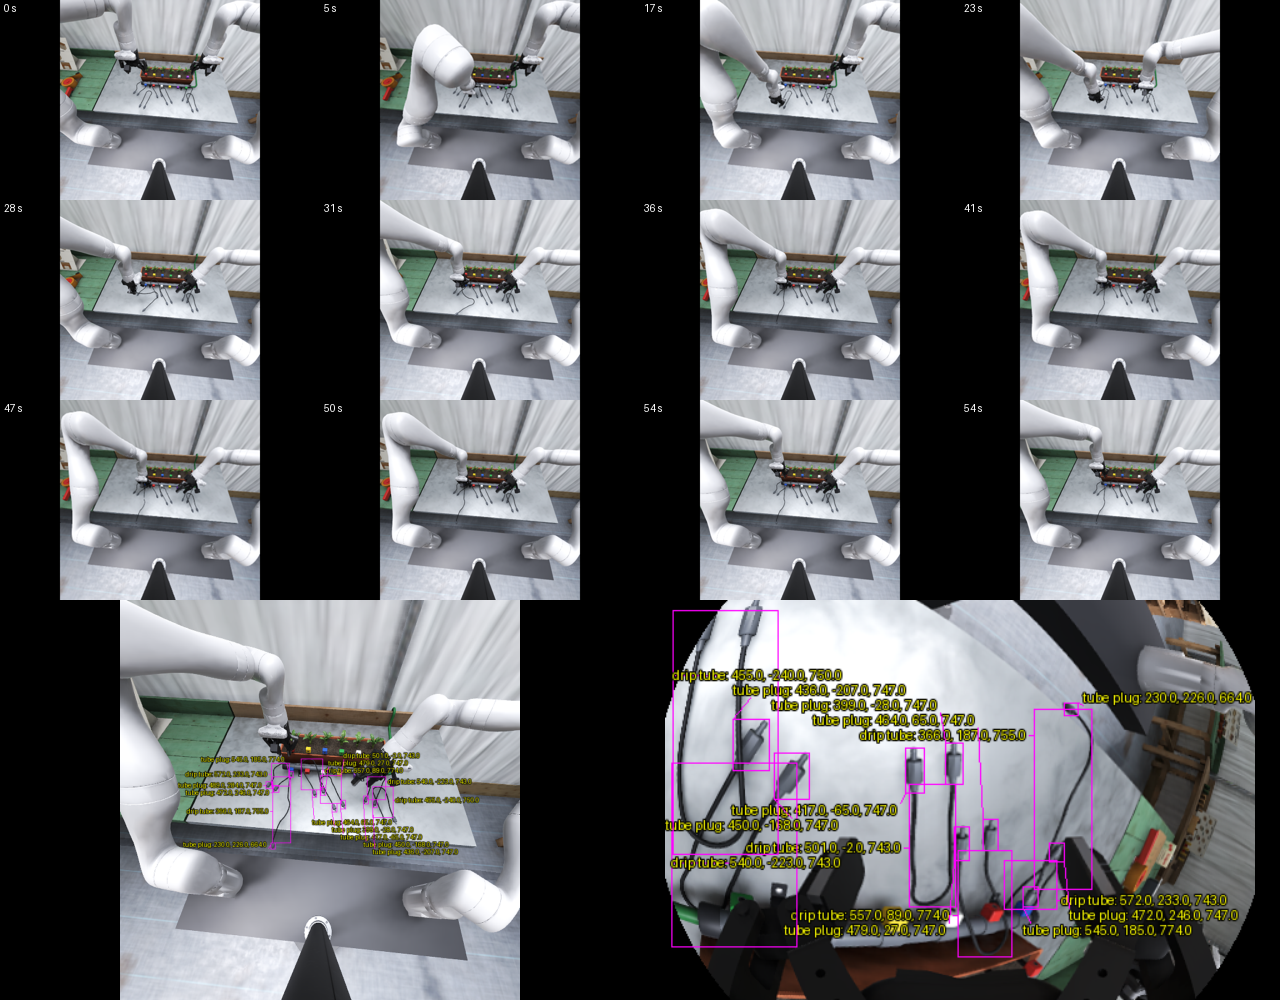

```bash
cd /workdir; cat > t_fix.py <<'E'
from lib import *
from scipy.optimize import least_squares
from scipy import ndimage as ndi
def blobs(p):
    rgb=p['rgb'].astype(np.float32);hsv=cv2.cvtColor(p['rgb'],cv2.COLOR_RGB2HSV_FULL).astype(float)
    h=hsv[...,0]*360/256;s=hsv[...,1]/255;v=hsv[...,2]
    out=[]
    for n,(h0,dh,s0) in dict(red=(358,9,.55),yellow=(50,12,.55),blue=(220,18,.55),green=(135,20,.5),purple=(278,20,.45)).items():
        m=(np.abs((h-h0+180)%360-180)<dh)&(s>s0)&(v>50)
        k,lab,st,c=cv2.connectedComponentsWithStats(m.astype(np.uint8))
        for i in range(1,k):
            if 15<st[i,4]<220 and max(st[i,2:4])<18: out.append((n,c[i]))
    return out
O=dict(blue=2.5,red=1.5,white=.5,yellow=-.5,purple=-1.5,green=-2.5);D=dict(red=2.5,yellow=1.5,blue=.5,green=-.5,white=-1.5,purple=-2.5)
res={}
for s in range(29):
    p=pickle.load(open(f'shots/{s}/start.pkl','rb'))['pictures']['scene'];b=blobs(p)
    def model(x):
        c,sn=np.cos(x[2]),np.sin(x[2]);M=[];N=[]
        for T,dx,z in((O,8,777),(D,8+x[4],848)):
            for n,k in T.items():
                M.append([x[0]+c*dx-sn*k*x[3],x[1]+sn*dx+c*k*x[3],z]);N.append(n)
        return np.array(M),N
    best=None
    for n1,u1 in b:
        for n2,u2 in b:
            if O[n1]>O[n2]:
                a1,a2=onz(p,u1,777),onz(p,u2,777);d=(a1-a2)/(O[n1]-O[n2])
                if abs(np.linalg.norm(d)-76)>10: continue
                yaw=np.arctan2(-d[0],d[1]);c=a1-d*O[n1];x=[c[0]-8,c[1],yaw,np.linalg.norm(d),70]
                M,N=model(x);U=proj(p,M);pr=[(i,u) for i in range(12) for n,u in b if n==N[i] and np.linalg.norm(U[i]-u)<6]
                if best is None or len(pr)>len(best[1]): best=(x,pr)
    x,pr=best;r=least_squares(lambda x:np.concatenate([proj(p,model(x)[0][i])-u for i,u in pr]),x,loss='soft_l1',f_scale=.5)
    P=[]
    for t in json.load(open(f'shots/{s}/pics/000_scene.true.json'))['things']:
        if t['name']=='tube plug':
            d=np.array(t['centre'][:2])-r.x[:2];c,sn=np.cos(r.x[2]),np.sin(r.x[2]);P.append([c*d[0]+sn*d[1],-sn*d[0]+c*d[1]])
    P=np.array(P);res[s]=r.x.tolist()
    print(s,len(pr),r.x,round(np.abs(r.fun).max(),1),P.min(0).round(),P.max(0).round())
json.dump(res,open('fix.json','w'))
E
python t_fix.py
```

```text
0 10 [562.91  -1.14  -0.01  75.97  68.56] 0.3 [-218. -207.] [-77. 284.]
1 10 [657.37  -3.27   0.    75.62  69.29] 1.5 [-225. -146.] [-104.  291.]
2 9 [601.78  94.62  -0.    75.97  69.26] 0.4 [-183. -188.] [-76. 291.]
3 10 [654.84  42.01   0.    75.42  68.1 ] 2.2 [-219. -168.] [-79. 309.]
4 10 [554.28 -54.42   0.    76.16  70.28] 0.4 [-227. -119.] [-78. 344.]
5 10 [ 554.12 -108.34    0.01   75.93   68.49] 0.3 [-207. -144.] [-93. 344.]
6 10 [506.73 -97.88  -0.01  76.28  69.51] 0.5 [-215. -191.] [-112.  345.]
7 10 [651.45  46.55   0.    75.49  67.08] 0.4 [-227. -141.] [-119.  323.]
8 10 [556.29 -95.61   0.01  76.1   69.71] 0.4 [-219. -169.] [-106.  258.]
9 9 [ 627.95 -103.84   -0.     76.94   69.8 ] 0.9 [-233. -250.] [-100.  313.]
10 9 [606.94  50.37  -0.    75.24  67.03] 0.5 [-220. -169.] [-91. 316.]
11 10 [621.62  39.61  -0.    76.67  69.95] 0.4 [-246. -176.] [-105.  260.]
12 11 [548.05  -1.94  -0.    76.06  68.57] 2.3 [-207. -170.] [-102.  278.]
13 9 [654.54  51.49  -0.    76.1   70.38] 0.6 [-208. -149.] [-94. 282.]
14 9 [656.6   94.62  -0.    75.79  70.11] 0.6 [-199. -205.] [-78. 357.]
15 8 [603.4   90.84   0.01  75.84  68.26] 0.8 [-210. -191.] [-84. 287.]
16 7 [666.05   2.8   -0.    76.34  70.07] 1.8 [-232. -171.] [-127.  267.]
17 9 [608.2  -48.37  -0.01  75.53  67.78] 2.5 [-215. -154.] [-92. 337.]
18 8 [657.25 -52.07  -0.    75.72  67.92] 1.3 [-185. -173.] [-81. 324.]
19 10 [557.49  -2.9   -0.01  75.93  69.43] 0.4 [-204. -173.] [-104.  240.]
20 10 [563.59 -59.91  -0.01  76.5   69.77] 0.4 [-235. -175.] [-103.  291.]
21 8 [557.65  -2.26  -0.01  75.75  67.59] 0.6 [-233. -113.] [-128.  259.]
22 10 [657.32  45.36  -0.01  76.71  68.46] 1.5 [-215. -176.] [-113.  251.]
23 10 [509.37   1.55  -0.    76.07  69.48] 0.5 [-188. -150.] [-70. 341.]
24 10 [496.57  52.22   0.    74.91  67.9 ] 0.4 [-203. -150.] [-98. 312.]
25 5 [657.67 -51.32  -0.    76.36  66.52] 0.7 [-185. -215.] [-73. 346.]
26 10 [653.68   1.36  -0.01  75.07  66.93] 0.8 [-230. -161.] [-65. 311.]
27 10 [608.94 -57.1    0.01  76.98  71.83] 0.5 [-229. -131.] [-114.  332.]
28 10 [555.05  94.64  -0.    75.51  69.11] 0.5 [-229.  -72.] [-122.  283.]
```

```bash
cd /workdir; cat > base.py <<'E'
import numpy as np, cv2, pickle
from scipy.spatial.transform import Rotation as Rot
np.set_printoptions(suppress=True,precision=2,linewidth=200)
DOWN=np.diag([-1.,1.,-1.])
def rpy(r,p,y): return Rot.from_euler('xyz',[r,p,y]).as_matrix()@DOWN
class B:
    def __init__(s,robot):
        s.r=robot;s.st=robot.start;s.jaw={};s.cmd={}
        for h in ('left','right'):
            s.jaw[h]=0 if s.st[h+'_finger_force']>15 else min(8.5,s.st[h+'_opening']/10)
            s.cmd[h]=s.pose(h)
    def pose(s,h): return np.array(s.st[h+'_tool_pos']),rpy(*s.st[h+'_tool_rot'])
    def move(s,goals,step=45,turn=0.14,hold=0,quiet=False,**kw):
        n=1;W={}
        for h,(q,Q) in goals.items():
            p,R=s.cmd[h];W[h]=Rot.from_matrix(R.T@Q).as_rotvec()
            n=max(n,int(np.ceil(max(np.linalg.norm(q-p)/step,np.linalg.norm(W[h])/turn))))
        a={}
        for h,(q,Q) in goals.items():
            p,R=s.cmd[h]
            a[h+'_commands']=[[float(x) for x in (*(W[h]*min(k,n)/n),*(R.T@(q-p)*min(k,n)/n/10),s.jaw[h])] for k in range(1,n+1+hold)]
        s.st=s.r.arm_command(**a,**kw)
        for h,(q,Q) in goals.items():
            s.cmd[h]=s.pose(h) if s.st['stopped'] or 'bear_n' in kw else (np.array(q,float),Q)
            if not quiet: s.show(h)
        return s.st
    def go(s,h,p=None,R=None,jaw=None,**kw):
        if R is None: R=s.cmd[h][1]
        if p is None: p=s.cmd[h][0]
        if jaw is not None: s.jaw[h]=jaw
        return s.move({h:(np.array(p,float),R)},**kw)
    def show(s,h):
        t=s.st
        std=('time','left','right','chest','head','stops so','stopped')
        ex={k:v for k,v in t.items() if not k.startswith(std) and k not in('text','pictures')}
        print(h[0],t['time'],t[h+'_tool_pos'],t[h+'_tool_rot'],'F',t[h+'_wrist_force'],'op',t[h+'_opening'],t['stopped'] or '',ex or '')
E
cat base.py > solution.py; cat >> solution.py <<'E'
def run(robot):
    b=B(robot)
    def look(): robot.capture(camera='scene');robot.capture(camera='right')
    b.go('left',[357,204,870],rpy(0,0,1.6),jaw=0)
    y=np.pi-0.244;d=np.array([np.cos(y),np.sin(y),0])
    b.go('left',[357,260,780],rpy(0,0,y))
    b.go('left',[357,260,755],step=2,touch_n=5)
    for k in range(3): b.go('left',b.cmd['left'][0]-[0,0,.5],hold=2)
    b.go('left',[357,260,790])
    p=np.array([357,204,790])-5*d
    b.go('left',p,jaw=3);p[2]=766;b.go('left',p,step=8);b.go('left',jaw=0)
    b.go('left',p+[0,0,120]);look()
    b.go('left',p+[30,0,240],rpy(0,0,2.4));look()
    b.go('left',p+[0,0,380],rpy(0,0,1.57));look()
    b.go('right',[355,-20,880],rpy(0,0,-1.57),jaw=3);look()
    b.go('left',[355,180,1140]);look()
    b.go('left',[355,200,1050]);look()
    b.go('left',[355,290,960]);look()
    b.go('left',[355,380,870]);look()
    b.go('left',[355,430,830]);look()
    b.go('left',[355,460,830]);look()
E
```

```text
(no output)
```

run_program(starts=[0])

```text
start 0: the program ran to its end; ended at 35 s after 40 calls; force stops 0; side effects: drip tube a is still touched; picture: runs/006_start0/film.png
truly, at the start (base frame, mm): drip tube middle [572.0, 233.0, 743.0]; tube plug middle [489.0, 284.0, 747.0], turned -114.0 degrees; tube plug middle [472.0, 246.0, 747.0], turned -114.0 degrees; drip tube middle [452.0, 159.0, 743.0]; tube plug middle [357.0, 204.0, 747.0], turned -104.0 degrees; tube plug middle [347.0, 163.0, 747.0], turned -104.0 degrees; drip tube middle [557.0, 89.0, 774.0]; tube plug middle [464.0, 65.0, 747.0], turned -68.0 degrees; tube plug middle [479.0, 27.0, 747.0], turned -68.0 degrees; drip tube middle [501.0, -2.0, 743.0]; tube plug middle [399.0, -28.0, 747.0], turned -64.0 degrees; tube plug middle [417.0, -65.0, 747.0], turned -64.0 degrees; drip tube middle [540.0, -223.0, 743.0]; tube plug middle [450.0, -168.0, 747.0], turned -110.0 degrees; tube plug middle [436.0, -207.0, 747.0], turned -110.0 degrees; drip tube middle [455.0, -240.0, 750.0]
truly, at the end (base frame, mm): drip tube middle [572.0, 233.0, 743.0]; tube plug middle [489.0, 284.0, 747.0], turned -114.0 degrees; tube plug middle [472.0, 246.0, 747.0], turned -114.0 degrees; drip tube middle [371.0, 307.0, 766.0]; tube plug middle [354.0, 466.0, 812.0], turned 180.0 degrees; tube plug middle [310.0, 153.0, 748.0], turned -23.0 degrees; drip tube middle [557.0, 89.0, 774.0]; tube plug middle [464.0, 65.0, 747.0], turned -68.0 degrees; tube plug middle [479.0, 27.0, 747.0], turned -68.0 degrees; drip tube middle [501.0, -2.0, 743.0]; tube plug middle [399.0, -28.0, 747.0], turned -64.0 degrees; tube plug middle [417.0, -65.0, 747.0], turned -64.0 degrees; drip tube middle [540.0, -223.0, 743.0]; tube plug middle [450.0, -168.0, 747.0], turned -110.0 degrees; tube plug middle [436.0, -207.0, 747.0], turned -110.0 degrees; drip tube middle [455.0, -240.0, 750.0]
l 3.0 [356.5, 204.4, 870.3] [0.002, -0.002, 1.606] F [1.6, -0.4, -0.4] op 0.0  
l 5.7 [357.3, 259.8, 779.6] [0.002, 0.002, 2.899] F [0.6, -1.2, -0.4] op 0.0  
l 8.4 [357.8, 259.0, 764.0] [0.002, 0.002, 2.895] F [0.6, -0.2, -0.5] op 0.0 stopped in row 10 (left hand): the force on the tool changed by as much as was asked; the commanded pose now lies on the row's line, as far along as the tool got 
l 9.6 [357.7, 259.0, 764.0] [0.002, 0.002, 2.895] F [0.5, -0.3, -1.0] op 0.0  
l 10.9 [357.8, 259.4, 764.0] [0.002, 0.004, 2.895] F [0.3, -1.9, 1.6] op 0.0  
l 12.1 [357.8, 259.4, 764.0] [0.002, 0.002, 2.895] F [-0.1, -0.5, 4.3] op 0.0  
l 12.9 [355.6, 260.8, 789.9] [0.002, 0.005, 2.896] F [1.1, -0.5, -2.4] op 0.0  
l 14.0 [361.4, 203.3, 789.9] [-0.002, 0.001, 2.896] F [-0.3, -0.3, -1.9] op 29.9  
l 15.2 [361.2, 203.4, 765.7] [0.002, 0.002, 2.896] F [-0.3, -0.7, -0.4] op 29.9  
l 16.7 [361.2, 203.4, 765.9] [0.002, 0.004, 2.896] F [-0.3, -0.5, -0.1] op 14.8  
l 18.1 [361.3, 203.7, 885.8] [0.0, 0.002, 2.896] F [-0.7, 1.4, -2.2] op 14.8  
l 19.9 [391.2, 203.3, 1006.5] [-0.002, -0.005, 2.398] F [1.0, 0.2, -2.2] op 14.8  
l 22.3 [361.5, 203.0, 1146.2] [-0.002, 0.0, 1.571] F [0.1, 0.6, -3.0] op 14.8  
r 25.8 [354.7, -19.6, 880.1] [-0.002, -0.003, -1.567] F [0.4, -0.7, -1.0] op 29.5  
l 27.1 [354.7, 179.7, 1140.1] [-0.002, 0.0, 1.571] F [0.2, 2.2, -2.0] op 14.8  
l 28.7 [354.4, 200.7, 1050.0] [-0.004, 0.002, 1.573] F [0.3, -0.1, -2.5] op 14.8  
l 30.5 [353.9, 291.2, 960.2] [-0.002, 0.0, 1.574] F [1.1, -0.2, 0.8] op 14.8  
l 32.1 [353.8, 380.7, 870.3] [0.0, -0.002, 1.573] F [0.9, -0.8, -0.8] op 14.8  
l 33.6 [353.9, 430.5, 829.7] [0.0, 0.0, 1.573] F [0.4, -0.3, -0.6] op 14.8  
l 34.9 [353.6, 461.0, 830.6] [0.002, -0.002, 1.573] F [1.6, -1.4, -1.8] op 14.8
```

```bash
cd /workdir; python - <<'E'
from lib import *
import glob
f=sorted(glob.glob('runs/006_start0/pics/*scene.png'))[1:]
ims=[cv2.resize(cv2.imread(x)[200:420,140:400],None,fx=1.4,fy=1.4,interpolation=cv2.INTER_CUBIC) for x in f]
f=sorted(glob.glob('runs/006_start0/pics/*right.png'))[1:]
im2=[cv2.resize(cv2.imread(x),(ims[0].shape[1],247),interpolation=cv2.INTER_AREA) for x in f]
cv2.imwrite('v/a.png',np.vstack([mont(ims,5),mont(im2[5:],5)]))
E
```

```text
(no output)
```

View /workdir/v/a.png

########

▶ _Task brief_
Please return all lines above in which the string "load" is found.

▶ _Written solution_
    p=pickle.load(open(f'shots/{s}/start.pkl','rb'))['pictures']['scene'];b=blobs(p)
    for t in json.load(open(f'shots/{s}/pics/000_scene.true.json'))['things']:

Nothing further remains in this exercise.